Tuesday, 3 January 2017
Basic income is the latest bad political idea that refuses to die
John Rentoul in The Independent
The zombie policy of the universal basic income is the first to rise from the grave of well-intentioned impractical ideas in 2017. Labour-controlled Glasgow city council is the latest to announce that it intends to investigate a pilot scheme.
There is a reason why the basic income is the eternal news story. Someone, somewhere, is always saying what a marvellous idea it is. Some local government, or much less often a national government, is saying that it is going to look at it, or going to bring in a pilot scheme or even, every now and again, actually bring in a pilot scheme, which usually involves something which is nothing like a basic income.
Last year Elon Musk, John McDonnell and the Scottish National Party said what a marvellous idea it is. Fife council in Scotland is also looking at it. Two Canadian provinces are said to be interested, Ontario and Prince Edward Island, the second of which is normally useful only for pub quizzes.
But the big one is Finland, an entire country, which is going to do a pilot, selecting 2,000 unemployed people at random and giving them a monthly income of about £500, which is more than unemployment benefit but less than a living income. After two years, they will find out whether the scheme has encouraged people to work, given that the participants will be able to keep every euro cent that they earn (after tax).
The idea behind the basic income is lovely. It is that, if the state gives every citizen enough to live on as a right of citizenship, they will accept irregular, part-time or precarious work because they won’t lose welfare benefits if they do so. It is particularly appealing to people who think that the world of work in the future is going to be irregular, part-time and precarious, with people taking portfolios of jobs and being encouraged to become entrepreneurial risk-takers by the safety net of the basic income.
The practice, however, is very expensive. One rudimentary scheme worked out for the UK by Malcolm Torry – and remember that he is an advocate of the basic income – proposed an income of £8,320 a year, to replace all benefits except housing and council-tax benefit. That is hardly a generous annual stipend, and yet if it is to be funded through the income tax system it would require the rates of income tax to go up from 20, 40 and 45 per cent to 48, 68 and 73 per cent. That means anyone on today’s average full-time earnings of about £27,000 a year would lose out, because although the £8,320 a year would make up for losing the income-tax personal allowance, every pound of earnings would be taxed, and more heavily.
And that proposed scheme doesn’t even abolish housing benefit. One of the reasons it cannot is that housing is so much more expensive in London that to set the basic income high enough for the capital would make the scheme unaffordable at any tax rates.
The alert and sceptical reader will have noted that the Finnish scheme isn’t even remotely a basic income, because it is limited to unemployed people. It is therefore merely an experiment in the incentive effects of paying higher unemployment benefit.

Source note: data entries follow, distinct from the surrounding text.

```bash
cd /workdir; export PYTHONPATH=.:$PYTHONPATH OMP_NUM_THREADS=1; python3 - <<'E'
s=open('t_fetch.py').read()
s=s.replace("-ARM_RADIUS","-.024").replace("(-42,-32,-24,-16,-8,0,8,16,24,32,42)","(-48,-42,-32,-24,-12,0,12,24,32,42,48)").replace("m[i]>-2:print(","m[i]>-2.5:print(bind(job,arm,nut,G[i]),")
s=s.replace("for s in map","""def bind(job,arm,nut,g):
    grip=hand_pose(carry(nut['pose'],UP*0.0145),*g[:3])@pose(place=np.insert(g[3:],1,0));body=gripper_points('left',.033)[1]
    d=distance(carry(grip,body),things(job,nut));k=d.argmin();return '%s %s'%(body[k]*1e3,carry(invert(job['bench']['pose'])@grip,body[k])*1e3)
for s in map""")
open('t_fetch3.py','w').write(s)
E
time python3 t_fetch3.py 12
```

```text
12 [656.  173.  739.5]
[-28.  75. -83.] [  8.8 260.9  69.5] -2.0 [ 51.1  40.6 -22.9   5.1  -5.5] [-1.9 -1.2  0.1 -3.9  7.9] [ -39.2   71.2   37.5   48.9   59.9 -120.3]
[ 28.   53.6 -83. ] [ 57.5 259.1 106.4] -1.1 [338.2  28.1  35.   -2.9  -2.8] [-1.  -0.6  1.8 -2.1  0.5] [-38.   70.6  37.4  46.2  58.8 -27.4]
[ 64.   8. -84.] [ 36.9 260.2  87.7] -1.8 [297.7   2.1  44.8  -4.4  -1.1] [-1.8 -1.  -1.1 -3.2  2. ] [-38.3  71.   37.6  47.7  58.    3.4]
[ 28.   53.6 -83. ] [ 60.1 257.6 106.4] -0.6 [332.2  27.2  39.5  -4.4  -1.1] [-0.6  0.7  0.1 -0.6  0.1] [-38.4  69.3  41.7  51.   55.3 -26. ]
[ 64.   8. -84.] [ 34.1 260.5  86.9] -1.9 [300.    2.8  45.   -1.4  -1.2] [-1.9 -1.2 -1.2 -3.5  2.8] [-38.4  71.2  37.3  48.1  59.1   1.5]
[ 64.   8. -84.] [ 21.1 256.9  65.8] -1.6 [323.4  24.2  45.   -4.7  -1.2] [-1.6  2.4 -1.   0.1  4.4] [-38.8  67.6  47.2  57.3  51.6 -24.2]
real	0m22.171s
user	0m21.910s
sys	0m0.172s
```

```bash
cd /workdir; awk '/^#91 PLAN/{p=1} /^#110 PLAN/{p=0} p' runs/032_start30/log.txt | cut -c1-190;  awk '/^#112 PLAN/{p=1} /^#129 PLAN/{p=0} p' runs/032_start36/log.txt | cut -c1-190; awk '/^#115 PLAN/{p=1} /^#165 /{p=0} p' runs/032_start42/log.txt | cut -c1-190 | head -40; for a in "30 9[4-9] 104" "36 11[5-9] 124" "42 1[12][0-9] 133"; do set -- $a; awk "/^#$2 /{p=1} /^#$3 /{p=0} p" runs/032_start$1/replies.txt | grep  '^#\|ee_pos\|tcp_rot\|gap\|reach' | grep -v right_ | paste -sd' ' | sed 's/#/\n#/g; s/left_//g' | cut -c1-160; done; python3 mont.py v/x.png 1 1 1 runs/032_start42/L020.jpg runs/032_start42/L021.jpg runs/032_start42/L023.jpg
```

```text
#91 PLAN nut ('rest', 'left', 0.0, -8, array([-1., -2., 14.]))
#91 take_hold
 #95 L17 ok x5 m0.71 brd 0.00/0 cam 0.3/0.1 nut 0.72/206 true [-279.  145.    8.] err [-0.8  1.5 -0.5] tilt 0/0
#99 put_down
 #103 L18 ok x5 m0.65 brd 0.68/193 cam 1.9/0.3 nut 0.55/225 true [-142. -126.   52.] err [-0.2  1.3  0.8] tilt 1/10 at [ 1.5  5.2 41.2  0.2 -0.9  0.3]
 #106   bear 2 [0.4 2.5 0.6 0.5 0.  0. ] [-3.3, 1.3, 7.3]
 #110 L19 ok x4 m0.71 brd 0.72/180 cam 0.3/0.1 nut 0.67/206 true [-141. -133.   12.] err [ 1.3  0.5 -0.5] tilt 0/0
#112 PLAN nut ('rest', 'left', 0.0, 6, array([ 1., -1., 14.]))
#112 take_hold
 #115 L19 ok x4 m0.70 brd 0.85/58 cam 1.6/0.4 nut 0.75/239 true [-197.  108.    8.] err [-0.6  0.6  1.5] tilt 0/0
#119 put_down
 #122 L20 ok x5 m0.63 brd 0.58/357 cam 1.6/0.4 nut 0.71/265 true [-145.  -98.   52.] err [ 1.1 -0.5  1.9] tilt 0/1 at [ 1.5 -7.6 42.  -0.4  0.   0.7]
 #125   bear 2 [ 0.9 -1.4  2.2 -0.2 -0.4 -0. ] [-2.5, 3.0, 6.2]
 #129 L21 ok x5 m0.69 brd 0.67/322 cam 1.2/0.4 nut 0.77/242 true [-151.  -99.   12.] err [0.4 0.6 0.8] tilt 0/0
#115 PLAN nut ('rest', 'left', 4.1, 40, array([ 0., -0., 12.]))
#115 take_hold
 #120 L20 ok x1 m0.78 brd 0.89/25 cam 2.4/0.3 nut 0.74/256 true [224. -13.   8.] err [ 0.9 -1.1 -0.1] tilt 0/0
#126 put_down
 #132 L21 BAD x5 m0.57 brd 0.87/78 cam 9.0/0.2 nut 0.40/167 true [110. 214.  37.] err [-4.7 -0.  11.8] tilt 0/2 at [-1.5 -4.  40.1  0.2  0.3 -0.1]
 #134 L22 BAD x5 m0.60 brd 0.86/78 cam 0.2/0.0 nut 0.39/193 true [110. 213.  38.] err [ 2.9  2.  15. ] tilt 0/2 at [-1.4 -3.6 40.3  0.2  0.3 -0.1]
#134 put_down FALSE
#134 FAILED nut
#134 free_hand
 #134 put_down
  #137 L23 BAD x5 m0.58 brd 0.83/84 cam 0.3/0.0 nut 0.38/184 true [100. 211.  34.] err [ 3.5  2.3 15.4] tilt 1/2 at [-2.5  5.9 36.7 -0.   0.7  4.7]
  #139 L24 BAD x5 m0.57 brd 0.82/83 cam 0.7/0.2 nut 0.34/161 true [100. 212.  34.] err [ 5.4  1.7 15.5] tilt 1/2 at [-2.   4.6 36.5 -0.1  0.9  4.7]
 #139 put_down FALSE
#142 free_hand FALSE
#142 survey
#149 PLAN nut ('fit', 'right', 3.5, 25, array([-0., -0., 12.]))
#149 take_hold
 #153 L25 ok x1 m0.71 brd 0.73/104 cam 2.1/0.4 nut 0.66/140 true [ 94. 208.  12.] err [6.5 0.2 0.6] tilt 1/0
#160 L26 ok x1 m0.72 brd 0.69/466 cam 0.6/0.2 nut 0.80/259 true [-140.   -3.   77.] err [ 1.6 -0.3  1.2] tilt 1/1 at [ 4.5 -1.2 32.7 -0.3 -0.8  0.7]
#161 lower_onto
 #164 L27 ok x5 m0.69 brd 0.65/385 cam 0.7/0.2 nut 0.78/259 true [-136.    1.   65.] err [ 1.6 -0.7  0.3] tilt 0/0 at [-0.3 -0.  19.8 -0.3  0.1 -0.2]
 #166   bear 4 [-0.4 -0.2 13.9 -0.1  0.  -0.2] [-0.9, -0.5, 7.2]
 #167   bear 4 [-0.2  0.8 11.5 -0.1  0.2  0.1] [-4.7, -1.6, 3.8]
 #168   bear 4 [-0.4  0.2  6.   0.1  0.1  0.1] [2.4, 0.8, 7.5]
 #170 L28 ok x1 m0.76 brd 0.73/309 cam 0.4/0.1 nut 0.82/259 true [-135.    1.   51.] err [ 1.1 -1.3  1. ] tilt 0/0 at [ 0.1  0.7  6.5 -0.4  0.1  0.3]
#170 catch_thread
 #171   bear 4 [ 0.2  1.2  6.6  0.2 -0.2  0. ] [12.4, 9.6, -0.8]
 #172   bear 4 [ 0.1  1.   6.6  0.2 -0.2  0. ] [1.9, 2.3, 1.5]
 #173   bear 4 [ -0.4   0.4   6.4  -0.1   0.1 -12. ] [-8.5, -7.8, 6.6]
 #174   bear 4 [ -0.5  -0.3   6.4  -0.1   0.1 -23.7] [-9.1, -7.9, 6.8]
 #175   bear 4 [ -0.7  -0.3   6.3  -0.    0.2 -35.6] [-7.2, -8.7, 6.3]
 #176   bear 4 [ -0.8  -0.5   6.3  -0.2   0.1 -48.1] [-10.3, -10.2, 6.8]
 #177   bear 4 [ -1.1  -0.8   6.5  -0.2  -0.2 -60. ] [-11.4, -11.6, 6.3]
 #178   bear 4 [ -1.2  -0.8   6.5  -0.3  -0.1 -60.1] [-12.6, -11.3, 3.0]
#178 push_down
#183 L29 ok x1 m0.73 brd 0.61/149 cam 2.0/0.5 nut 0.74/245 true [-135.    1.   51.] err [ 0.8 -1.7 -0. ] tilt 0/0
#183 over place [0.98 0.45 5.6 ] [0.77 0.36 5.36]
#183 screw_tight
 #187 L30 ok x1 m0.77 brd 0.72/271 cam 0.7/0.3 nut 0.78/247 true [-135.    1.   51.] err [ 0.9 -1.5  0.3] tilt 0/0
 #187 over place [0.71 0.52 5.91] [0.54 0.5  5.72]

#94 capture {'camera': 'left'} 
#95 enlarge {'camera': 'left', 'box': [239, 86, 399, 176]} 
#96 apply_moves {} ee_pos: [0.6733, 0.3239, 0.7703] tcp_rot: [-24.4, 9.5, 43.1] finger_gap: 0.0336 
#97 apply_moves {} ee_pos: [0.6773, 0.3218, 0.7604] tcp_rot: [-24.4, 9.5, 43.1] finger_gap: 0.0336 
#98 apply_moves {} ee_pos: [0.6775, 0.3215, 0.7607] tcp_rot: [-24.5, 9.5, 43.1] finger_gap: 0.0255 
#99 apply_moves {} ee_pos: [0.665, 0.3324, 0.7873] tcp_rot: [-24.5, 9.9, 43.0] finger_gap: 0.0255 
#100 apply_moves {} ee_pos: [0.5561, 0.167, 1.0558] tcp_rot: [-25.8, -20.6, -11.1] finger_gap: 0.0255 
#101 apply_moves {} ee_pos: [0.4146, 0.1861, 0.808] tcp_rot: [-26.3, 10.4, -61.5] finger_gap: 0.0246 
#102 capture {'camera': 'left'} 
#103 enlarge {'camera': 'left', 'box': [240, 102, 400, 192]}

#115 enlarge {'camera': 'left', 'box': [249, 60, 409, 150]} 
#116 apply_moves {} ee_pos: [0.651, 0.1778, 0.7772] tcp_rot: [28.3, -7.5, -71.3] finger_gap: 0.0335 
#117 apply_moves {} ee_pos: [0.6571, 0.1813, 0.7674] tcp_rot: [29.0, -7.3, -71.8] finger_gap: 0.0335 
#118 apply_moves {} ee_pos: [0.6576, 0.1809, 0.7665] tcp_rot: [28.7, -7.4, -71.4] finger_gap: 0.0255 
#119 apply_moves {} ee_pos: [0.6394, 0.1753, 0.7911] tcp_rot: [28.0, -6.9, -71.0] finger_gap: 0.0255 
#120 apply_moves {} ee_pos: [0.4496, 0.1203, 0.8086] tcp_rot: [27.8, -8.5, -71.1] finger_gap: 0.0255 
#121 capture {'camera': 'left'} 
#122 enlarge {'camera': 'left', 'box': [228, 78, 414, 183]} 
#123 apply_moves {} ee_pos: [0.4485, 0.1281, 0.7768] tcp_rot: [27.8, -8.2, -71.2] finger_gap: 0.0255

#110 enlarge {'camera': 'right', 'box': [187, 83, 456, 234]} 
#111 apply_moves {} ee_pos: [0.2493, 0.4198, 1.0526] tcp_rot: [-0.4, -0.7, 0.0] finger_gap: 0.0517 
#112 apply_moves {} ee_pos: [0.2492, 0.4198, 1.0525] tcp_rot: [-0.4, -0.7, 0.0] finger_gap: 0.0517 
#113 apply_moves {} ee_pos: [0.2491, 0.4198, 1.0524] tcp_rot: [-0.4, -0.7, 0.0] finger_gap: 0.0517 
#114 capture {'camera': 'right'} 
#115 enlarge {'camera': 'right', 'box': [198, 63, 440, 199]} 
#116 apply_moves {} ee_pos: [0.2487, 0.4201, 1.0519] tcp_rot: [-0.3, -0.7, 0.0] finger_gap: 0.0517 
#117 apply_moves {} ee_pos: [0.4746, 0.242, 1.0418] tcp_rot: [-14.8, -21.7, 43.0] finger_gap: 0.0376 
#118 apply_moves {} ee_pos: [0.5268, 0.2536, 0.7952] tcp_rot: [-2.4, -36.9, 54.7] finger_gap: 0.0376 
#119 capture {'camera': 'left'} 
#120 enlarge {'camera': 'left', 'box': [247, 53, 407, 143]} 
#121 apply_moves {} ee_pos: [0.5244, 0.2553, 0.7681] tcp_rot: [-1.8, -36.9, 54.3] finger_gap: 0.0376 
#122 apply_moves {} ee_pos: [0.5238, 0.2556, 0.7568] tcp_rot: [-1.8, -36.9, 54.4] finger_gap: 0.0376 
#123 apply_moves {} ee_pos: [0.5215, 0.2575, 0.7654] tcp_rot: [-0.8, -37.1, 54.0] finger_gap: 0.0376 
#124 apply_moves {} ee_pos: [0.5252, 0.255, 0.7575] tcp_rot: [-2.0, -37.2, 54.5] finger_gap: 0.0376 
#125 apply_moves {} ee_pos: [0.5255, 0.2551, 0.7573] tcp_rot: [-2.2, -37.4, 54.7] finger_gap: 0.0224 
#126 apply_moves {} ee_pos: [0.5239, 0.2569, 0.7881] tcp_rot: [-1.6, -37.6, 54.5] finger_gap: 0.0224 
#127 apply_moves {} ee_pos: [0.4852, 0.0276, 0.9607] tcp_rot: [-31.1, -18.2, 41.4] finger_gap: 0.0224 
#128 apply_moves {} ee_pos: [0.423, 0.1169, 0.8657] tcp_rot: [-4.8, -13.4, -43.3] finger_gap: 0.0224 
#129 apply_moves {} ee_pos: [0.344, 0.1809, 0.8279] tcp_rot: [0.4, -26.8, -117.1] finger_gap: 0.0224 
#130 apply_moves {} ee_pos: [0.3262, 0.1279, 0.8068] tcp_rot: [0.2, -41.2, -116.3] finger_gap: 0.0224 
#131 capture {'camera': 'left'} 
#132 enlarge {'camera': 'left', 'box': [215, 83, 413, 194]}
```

The problems of the basic income have been explained again and again, by people who have actually worked on social security policy making and implementation. But journalists and politicians naturally seize on ideas that seem to offer neat and plausible solutions to difficult problems. Elon Musk says robots mean we will have to have a basic income, because traditional salaried jobs will disappear. That doesn’t follow, and besides, most workers in rich countries still work in traditional salaried jobs and will go on doing so for the foreseeable future. John McDonnell, the Shadow Chancellor, says “we can win the argument” on a basic income. And yet he hasn’t even begun to try.
None of which would matter very much, except that it would be good for the democratic health of this country to have an opposition that came up with practical policies rather than pie in the sky. The worst thing about the basic income is that it is a tragic misdirection of a compassionate, egalitarian and libertarian impulse: to do something about the often counter-productive interaction of the benefits system with the world of employment.
If only the advocates of the basic income in Britain would devote their attention to the cuts in tax credits that are still pencilled in for remainder of this parliament (Philip Hammond refused to do anything more than soften them slightly at the edges in his Autumn Statement). If it’s grand, universal reform of the benefits system you want, study the everlasting disaster of the Universal Credit system and devise a practical way to make that work, instead of diverting your energies into campaigning for the schemes of impractical dreamers.
The zombie policy of the universal basic income is the first to rise from the grave of well-intentioned impractical ideas in 2017. Labour-controlled Glasgow city council is the latest to announce that it intends to investigate a pilot scheme.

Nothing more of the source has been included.